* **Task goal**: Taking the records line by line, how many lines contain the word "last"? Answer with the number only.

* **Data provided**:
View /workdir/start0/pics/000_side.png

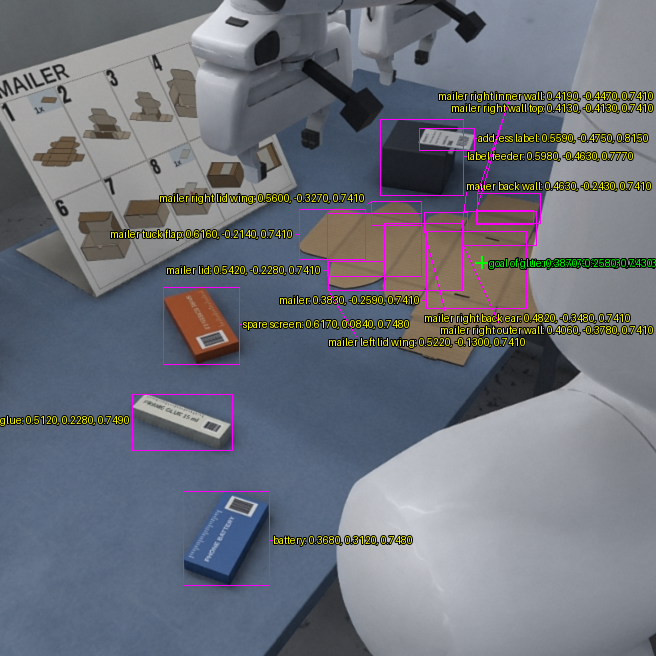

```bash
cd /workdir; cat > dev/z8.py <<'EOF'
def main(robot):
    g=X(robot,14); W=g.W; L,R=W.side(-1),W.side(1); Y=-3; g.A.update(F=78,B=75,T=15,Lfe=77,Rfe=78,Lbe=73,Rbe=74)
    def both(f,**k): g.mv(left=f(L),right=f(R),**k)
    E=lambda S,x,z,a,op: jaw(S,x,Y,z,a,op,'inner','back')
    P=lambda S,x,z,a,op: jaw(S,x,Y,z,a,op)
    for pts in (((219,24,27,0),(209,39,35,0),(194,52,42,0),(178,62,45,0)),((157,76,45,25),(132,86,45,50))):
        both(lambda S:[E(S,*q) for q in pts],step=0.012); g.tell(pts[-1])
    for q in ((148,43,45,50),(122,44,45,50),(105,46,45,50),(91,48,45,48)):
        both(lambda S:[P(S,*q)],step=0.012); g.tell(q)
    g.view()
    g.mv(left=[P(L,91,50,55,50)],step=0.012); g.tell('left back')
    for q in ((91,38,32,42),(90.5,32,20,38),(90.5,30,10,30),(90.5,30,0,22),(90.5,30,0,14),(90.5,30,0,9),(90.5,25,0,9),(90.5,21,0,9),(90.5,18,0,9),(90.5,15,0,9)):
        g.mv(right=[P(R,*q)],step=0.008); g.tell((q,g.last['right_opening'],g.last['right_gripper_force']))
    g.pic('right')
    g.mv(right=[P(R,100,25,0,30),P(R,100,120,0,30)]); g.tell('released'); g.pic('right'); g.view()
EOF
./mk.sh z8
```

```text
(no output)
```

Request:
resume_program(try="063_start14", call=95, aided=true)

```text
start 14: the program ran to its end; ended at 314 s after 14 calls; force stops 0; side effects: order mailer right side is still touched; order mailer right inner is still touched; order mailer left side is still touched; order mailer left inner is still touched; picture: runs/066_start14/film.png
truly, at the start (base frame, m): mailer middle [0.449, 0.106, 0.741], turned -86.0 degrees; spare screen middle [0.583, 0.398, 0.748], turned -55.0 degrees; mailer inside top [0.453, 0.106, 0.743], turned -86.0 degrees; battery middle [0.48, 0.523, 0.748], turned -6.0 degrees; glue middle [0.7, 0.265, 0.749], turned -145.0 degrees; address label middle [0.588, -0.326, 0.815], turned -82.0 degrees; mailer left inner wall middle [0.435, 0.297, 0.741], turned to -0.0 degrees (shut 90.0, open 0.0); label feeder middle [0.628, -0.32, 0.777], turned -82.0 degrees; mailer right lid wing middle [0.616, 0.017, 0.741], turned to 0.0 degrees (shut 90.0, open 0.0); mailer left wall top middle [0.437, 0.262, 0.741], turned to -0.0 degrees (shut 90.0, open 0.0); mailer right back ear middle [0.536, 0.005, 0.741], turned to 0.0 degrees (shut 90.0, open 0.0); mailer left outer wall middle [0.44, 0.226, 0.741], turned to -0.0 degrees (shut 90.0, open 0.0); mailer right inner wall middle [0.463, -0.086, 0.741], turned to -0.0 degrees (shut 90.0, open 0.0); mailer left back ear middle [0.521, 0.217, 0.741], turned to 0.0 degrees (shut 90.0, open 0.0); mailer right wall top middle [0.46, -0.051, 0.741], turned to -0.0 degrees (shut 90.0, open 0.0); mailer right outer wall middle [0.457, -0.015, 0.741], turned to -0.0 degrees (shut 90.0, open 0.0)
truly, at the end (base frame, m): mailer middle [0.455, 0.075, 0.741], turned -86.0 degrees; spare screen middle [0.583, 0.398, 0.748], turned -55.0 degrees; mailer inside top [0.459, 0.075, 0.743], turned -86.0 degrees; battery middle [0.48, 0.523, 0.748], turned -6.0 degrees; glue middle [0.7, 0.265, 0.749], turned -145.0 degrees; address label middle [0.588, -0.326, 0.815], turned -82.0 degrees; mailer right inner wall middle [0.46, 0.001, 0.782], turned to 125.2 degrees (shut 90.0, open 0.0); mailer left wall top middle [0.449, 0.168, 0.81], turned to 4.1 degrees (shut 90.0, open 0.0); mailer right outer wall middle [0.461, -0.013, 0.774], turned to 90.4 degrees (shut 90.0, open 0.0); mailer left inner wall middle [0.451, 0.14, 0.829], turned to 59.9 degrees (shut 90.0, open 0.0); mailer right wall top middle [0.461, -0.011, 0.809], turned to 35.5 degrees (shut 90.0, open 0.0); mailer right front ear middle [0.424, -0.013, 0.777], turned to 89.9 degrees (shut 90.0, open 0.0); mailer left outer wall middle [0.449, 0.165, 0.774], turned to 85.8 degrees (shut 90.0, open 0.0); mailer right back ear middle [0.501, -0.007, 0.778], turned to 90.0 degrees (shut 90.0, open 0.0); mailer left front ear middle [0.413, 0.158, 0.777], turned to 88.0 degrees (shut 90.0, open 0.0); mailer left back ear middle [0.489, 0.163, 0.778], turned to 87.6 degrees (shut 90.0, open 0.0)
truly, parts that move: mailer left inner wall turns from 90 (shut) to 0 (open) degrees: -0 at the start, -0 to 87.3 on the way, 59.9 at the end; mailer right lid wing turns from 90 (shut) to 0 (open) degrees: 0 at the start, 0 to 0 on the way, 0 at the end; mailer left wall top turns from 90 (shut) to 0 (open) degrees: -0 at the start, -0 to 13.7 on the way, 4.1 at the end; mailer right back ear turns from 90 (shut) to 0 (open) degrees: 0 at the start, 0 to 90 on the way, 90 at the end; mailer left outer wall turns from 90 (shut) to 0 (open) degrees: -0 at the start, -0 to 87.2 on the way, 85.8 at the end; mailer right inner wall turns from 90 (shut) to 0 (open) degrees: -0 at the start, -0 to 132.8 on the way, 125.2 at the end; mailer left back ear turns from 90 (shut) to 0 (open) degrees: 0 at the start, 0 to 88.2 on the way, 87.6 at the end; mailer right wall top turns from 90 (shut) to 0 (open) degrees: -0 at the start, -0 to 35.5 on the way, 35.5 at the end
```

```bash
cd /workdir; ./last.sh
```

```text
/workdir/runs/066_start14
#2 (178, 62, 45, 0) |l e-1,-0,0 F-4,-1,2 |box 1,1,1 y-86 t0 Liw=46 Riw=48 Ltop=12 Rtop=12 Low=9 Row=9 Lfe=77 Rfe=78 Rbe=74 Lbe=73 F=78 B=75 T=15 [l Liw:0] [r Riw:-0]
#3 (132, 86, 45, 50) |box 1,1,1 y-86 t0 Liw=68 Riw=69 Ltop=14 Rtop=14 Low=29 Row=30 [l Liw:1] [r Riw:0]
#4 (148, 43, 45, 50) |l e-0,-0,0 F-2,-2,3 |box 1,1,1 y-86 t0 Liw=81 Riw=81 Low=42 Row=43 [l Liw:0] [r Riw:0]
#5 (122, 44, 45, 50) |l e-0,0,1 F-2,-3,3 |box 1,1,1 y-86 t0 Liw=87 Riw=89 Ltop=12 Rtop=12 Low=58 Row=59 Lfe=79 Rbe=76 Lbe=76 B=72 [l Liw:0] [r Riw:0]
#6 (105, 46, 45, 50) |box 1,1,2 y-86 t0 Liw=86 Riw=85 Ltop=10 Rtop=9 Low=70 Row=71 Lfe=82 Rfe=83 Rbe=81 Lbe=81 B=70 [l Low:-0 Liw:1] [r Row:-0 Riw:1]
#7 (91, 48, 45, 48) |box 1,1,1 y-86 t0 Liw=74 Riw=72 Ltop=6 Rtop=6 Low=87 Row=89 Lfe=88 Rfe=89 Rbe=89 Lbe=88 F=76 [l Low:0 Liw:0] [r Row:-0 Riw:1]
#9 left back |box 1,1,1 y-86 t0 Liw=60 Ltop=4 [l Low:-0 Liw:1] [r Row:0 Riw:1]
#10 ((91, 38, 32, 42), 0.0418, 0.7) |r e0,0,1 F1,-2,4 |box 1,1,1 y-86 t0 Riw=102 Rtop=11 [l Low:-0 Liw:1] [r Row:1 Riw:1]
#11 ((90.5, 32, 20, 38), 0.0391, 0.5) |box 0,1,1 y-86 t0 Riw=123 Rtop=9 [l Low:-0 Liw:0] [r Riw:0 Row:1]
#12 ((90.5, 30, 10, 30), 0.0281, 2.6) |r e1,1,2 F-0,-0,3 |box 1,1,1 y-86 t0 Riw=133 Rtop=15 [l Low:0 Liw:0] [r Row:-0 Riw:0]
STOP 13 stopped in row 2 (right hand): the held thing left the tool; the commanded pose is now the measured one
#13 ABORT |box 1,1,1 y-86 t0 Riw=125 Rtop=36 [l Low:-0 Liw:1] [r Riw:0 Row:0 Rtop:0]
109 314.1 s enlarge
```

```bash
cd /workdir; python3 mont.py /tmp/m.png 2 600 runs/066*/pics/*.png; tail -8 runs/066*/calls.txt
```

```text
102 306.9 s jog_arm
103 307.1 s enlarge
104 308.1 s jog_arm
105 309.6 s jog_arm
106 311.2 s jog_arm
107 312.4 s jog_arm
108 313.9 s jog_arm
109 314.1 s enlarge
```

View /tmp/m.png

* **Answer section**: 2